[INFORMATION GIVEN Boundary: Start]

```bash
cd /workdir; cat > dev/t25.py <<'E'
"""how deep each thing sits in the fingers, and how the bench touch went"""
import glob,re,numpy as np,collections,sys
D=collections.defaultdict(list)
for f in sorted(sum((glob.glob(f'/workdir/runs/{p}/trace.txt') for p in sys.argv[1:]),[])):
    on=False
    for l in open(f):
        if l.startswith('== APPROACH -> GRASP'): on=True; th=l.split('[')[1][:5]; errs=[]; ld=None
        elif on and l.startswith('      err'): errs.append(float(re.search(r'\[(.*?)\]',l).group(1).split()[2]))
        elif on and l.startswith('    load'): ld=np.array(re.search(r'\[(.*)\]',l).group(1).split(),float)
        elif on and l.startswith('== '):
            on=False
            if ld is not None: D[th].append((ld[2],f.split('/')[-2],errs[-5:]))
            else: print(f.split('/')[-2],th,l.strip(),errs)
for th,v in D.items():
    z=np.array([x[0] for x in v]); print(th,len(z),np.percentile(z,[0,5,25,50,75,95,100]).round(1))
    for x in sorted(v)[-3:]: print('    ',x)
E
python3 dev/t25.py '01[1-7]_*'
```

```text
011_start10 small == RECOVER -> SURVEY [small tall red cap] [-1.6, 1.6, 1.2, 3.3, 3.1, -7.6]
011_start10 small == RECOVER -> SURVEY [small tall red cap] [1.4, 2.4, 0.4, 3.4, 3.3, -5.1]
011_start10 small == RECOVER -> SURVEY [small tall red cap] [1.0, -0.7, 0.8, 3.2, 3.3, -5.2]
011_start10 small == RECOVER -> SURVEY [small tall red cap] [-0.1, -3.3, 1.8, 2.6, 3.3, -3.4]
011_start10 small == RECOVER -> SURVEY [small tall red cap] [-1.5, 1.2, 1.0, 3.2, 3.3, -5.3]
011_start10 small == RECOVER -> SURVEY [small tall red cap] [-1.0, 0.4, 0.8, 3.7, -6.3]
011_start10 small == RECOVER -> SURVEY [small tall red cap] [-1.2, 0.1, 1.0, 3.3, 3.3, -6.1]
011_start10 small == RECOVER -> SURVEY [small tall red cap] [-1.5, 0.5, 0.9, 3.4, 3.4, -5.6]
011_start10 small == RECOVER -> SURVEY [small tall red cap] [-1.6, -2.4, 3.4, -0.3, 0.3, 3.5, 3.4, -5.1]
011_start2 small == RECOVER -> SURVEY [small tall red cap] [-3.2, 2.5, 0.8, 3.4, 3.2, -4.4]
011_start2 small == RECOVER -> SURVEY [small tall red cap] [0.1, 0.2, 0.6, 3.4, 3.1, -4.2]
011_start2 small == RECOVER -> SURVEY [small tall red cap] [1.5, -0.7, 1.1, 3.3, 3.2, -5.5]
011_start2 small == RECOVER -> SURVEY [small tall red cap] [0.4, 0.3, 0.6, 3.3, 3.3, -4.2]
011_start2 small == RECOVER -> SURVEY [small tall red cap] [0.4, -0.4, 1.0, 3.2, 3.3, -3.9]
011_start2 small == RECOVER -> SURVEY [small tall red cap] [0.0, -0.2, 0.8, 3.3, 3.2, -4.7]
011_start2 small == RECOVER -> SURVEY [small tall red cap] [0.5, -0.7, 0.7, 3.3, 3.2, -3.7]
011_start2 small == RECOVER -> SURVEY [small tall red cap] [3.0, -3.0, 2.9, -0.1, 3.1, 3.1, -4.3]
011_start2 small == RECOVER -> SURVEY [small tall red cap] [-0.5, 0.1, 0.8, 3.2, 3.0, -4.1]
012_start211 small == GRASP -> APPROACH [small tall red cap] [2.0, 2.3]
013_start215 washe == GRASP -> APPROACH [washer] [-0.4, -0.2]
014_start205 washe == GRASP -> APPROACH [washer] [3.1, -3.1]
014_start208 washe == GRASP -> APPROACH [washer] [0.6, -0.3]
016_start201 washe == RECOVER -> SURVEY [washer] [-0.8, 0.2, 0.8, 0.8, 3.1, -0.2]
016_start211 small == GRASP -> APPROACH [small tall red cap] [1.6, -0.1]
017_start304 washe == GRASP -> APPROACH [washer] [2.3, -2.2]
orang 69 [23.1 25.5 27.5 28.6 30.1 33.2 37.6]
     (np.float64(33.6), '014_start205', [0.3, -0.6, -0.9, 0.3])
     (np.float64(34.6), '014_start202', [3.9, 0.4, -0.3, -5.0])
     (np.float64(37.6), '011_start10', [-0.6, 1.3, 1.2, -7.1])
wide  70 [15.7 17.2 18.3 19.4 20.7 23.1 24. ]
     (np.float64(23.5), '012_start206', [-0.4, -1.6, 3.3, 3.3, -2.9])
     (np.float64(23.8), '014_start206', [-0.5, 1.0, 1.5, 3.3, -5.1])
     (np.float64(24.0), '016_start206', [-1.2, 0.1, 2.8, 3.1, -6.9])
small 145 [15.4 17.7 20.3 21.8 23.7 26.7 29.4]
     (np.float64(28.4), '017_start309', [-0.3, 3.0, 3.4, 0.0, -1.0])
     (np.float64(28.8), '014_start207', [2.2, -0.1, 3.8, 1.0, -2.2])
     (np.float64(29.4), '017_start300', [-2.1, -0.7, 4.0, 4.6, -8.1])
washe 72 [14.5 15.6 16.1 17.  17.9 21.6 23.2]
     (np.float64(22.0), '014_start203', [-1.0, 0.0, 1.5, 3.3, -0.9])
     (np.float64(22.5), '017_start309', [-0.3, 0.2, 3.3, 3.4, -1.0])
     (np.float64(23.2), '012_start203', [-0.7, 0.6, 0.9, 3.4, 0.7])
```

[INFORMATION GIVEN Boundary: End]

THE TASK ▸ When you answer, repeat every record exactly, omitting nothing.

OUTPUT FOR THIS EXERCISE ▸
```bash
cd /workdir; cat > dev/t25.py <<'E'
"""how deep each thing sits in the fingers, and how the bench touch went"""
import glob,re,numpy as np,collections,sys
D=collections.defaultdict(list)
for f in sorted(sum((glob.glob(f'/workdir/runs/{p}/trace.txt') for p in sys.argv[1:]),[])):
    on=False
    for l in open(f):
        if l.startswith('== APPROACH -> GRASP'): on=True; th=l.split('[')[1][:5]; errs=[]; ld=None
        elif on and l.startswith('      err'): errs.append(float(re.search(r'\[(.*?)\]',l).group(1).split()[2]))
        elif on and l.startswith('    load'): ld=np.array(re.search(r'\[(.*)\]',l).group(1).split(),float)
        elif on and l.startswith('== '):
            on=False
            if ld is not None: D[th].append((ld[2],f.split('/')[-2],errs[-5:]))
            else: print(f.split('/')[-2],th,l.strip(),errs)
for th,v in D.items():
    z=np.array([x[0] for x in v]); print(th,len(z),np.percentile(z,[0,5,25,50,75,95,100]).round(1))
    for x in sorted(v)[-3:]: print('    ',x)
E
python3 dev/t25.py '01[1-7]_*'
```

```text
011_start10 small == RECOVER -> SURVEY [small tall red cap] [-1.6, 1.6, 1.2, 3.3, 3.1, -7.6]
011_start10 small == RECOVER -> SURVEY [small tall red cap] [1.4, 2.4, 0.4, 3.4, 3.3, -5.1]
011_start10 small == RECOVER -> SURVEY [small tall red cap] [1.0, -0.7, 0.8, 3.2, 3.3, -5.2]
011_start10 small == RECOVER -> SURVEY [small tall red cap] [-0.1, -3.3, 1.8, 2.6, 3.3, -3.4]
011_start10 small == RECOVER -> SURVEY [small tall red cap] [-1.5, 1.2, 1.0, 3.2, 3.3, -5.3]
011_start10 small == RECOVER -> SURVEY [small tall red cap] [-1.0, 0.4, 0.8, 3.7, -6.3]
011_start10 small == RECOVER -> SURVEY [small tall red cap] [-1.2, 0.1, 1.0, 3.3, 3.3, -6.1]
011_start10 small == RECOVER -> SURVEY [small tall red cap] [-1.5, 0.5, 0.9, 3.4, 3.4, -5.6]
011_start10 small == RECOVER -> SURVEY [small tall red cap] [-1.6, -2.4, 3.4, -0.3, 0.3, 3.5, 3.4, -5.1]
011_start2 small == RECOVER -> SURVEY [small tall red cap] [-3.2, 2.5, 0.8, 3.4, 3.2, -4.4]
011_start2 small == RECOVER -> SURVEY [small tall red cap] [0.1, 0.2, 0.6, 3.4, 3.1, -4.2]
011_start2 small == RECOVER -> SURVEY [small tall red cap] [1.5, -0.7, 1.1, 3.3, 3.2, -5.5]
011_start2 small == RECOVER -> SURVEY [small tall red cap] [0.4, 0.3, 0.6, 3.3, 3.3, -4.2]
011_start2 small == RECOVER -> SURVEY [small tall red cap] [0.4, -0.4, 1.0, 3.2, 3.3, -3.9]
011_start2 small == RECOVER -> SURVEY [small tall red cap] [0.0, -0.2, 0.8, 3.3, 3.2, -4.7]
011_start2 small == RECOVER -> SURVEY [small tall red cap] [0.5, -0.7, 0.7, 3.3, 3.2, -3.7]
011_start2 small == RECOVER -> SURVEY [small tall red cap] [3.0, -3.0, 2.9, -0.1, 3.1, 3.1, -4.3]
011_start2 small == RECOVER -> SURVEY [small tall red cap] [-0.5, 0.1, 0.8, 3.2, 3.0, -4.1]
012_start211 small == GRASP -> APPROACH [small tall red cap] [2.0, 2.3]
013_start215 washe == GRASP -> APPROACH [washer] [-0.4, -0.2]
014_start205 washe == GRASP -> APPROACH [washer] [3.1, -3.1]
014_start208 washe == GRASP -> APPROACH [washer] [0.6, -0.3]
016_start201 washe == RECOVER -> SURVEY [washer] [-0.8, 0.2, 0.8, 0.8, 3.1, -0.2]
016_start211 small == GRASP -> APPROACH [small tall red cap] [1.6, -0.1]
017_start304 washe == GRASP -> APPROACH [washer] [2.3, -2.2]
orang 69 [23.1 25.5 27.5 28.6 30.1 33.2 37.6]
     (np.float64(33.6), '014_start205', [0.3, -0.6, -0.9, 0.3])
     (np.float64(34.6), '014_start202', [3.9, 0.4, -0.3, -5.0])
     (np.float64(37.6), '011_start10', [-0.6, 1.3, 1.2, -7.1])
wide  70 [15.7 17.2 18.3 19.4 20.7 23.1 24. ]
     (np.float64(23.5), '012_start206', [-0.4, -1.6, 3.3, 3.3, -2.9])
     (np.float64(23.8), '014_start206', [-0.5, 1.0, 1.5, 3.3, -5.1])
     (np.float64(24.0), '016_start206', [-1.2, 0.1, 2.8, 3.1, -6.9])
small 145 [15.4 17.7 20.3 21.8 23.7 26.7 29.4]
     (np.float64(28.4), '017_start309', [-0.3, 3.0, 3.4, 0.0, -1.0])
     (np.float64(28.8), '014_start207', [2.2, -0.1, 3.8, 1.0, -2.2])
     (np.float64(29.4), '017_start300', [-2.1, -0.7, 4.0, 4.6, -8.1])
washe 72 [14.5 15.6 16.1 17.  17.9 21.6 23.2]
     (np.float64(22.0), '014_start203', [-1.0, 0.0, 1.5, 3.3, -0.9])
     (np.float64(22.5), '017_start309', [-0.3, 0.2, 3.3, 3.4, -1.0])
     (np.float64(23.2), '012_start203', [-0.7, 0.6, 0.9, 3.4, 0.7])
```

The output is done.